Leaf Installer Main Menu

Features

  • Uses XorTroll's Plutonium for a pretty graphical interface
  • Installs NSP/NSZ/XCI/XCZ files:
    • Over LAN or USB from tools such as NS-USBloader
    • From the SD card or USB mass storage devices.
    • Over the internet by URL or Google Drive
  • Verifies NCAs by header signature before they're installed
  • Auto updates from the Github releases page.
  • Installs and manages the latest custom firmware components via an offline-update flow (HOS stages the files, a bundled hekate payload applies them on next boot):
  • Generates emuiibo-compatible Amiibo data directly on the console — no PC required. See Amiibo data generation below.
  • Auto-update endpoints for Leaf Installer itself and the Amiibo API are configurable under Settings.
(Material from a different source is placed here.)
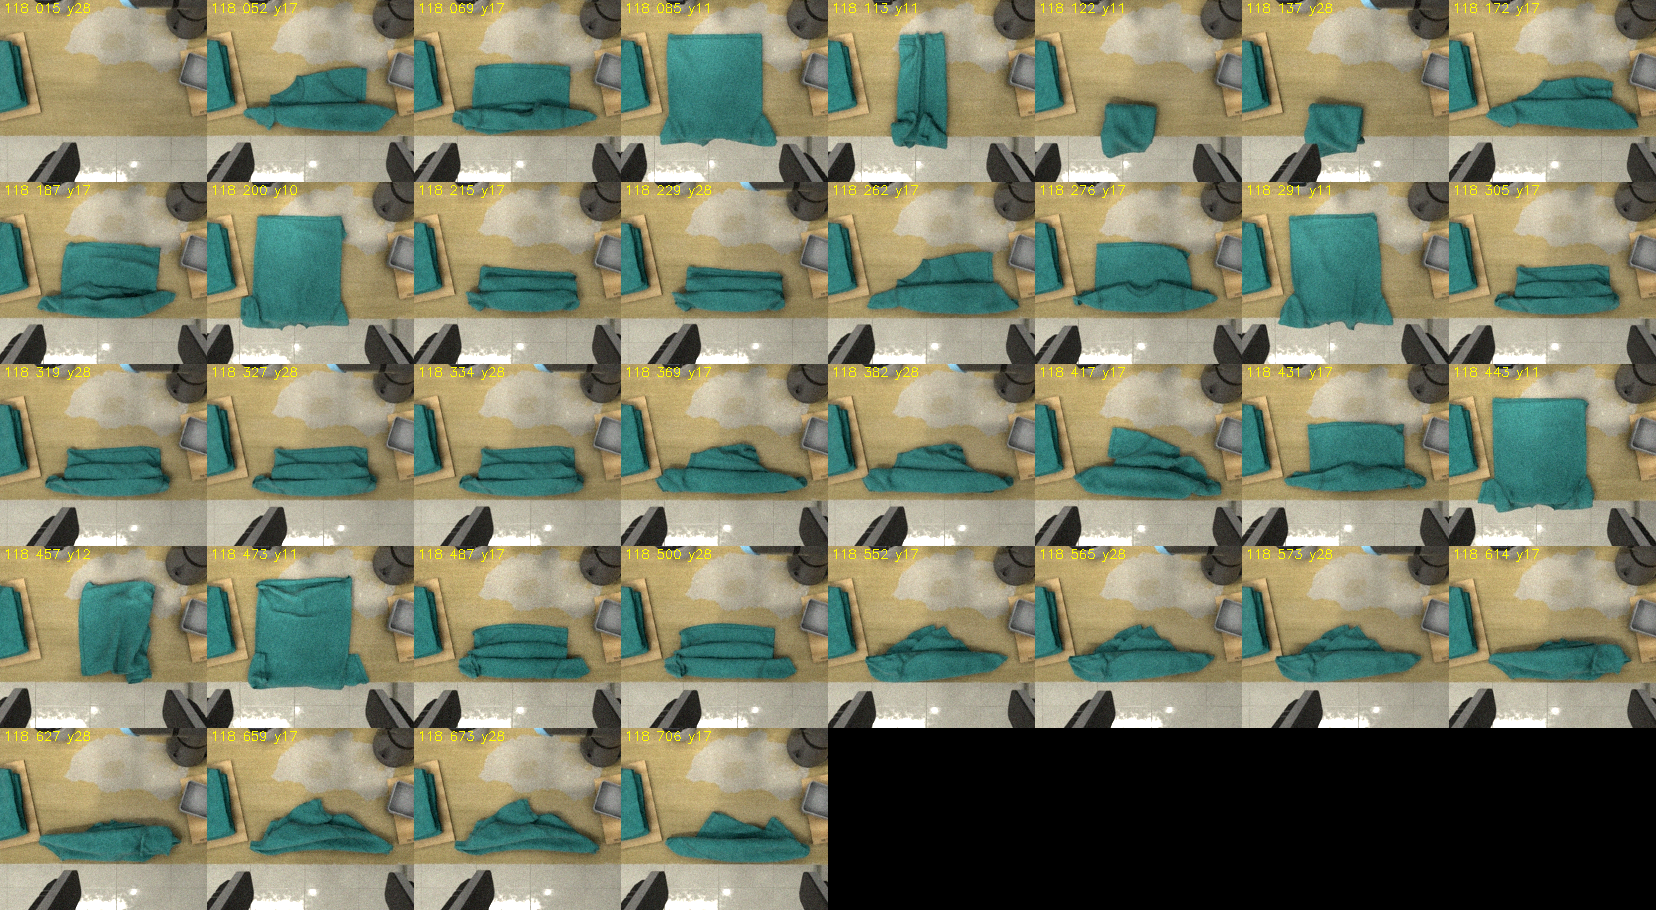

The CFW component release URLs are pinned to upstream and not user-editable.
  • Show storage information in the main window. It is also updated:
    • After every NSP install for network and SD installs.
    • At the end of the NSP install batch for USB installs (NS-USBLoader protocol limitation).

Amiibo data generation

Leaf can populate emuiibo's library straight from the console — you don't need a PC, an existing Amiibo dump folder, or any prior setup beyond a working internet connection. Inspired by Slluxx/AmiiboGenerator.

What it does

From Leaf's main menu, choose Generate Amiibo data:

Leaf Installer Generate Amiibo data

Leaf will:

  1. Download the full Amiibo database as JSON from a configurable endpoint (defaults to amiiboapi.org — you can repoint it under Settings if the public API ever goes away).
  2. For every Amiibo in the database, create a folder under sdmc:/emuiibo/amiibo/<series>/<name>/ containing:
    • amiibo.json — the metadata emuiibo reads to recognise the virtual Amiibo.
    • amiibo.flag — emuiibo's marker file that says "this directory is a valid Amiibo."
    • A 150-pixel-tall PNG icon downloaded from the API and resized on-device so emuiibo's overlay can show it.
  3. Skip any Amiibo whose folder already exists, so it's safe to re-run after the upstream database is refreshed — only newly-released Amiibos get generated on the second pass, the existing ones are left untouched.

Flow on screen

  1. Main menu → Generate Amiibo data. A confirmation dialog summarises what'll happen and asks for permission to start. Cancel here is harmless — nothing has been written yet.
  2. Database download. A short progress message; the API response is a few MB of JSON.
  3. Generation loop. A progress page shows the current Amiibo being generated and a running counter. On a typical run with the full upstream database this takes a few minutes the first time; subsequent runs that just pick up newly-released Amiibos finish in seconds.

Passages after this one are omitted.